Re: Spirits -- Shamans vs. Wizards

From: Joerg Baumgartner <joe_at_toppoint.de>
Date: Thu, 29 Aug 96 23:55 MET DST


Sorry for all that rules stuff. Some Gloranthan content is promised...

Sandy Petersen replied to my
>>wizards are even better able to command spirits quickly than are
>>full shamans under RQ3, who have to defeat the spirit by leaving
>>their body, beating it to zero MP and then capture that useless
>>bundle of spiritual energy used up - the wizard just tries until one
>>of his 1-point Dominate spells does the job.
> This comment makes me suspect that you have not tried this in
>practice, Joerg. Consider the following points:

I know that I tried to run each of a shaman apprentice and a beginning shaman against spirits, and an experienced sorcerer. Only the latter ever stood a slight chance...

> 1) Any reasonable spirit (i.e., a POW of 10+) has a 95%
>chance of resisting a 1-point Dominate.

The beauty of this powergaming trick is that with a multispelled Dominate 1 the statistical chance is a lot better than the linear chance you calculated. Already after five tries your wizard has a 22% chance to have succeeded at least once, which is enough, and by far quicker than to beat it down to zero MP. As soon as the critter's POW is greater than 12, this pays off.

>It will take the wizard an
>average of 18 tries to successfully Dominate the critter.

You failed your statistics roll. It takes 14 rolls to get a 50% chance to dominate the critter (0.95 ** 14 is the counter-probability for any these rolls to succeed).

I'll skip the other rulesy stuff here.

>>a Rokari wizard is well able to provide a protective circle with
>>Spirit Resistance, and with the appropriate equipment (religious
>>symbols, even better relics) even should be able to banish spirits
>>that haunt his parish.

> Hmm. About that protective circle ... a reasonably mighty
>wizard can put up a Protective Circle with a strength approximately
>equal to the average evil spirit's POW -- remember that a typical
>spook is usually in the 16-17 range. This means that when the spirit
>attacks the Rokari wizard, fully half the time it won't be able to
>attack in spirit combat (because it will fail to overcome the Resist
>Spirit). And I'm sure that it will never think of casting a
>Neutralize Magic, or of just wandering away much much faster than the
>wizard can move his circle.

That Neutralize Magic (a sorcery spell) has about the same chance to succeed as has the Dominate. The spirit will be hard put to produce a Dispel Magic 16, really. Sorry, there is a (maybe not-so-large) loop-hole in "da roolz as written" here.

Wandering away is about the desired effect, isn't it?

When I said banish, I wasn't thinking of an ordinary spell anyway, but rather a relic-using Saintly Intervention.

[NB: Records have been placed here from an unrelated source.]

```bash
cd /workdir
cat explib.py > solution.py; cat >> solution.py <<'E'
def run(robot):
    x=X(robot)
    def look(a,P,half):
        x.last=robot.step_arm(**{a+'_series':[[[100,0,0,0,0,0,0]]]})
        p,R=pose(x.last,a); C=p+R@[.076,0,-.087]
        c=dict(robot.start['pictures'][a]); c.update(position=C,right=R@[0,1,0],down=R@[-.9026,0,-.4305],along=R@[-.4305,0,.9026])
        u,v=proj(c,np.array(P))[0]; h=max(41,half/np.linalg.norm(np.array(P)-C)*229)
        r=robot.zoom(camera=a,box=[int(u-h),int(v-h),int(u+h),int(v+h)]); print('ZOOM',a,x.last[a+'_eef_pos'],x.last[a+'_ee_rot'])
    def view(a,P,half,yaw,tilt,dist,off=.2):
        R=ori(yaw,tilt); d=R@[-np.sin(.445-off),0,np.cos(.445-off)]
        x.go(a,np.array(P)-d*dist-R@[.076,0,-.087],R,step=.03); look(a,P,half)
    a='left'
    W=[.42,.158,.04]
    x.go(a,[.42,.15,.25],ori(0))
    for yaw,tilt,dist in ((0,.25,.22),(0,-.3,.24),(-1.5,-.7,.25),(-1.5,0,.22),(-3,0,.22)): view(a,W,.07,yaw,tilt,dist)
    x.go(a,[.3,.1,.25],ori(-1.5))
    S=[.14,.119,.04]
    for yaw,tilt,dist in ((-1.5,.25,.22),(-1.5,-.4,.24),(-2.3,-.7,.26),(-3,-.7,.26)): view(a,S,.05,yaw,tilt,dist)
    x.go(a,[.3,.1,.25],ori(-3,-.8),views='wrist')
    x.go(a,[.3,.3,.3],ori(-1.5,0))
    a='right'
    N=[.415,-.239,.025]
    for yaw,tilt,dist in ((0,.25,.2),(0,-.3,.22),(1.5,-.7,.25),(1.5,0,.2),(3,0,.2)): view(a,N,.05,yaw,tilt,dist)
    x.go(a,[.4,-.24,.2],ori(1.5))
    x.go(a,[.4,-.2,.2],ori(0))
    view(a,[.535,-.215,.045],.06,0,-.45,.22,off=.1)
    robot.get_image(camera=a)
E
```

> Wow! Joerg, now I can see why wizards are so much more
>effective vs. spirits than shamans. Add to this their utter inability
>to exorcise a spirit from any possessed individual, and I'd never
>want to have a shaman around again!

Ok, it is impossible to Dominate a possessed individual of any kind (unless you have the spell "Dominate disease-spirit possessed human", which should be extremely rare). It is possible, however, to Dominate a spirit to attack the possessing spirit, let it win spirit combat thanks to its Spirit Resistance and take over, and then order it to leave the body.

> Seriously, wizards are at a _severe_ handicap vs. spirits, as
>we ought to know by looking at the record of the wars of the West.
>Traditionally, the most deadly foes of the Malkioni have always been
>shamanistic cultures.

You mean the Basmoli kingdoms of their Dawn Age wars? I have to disappoint you. There is some information on them in an unpublished, but ancient Glorantha source I happened to bid for this Convulsion (the "Book of Kings").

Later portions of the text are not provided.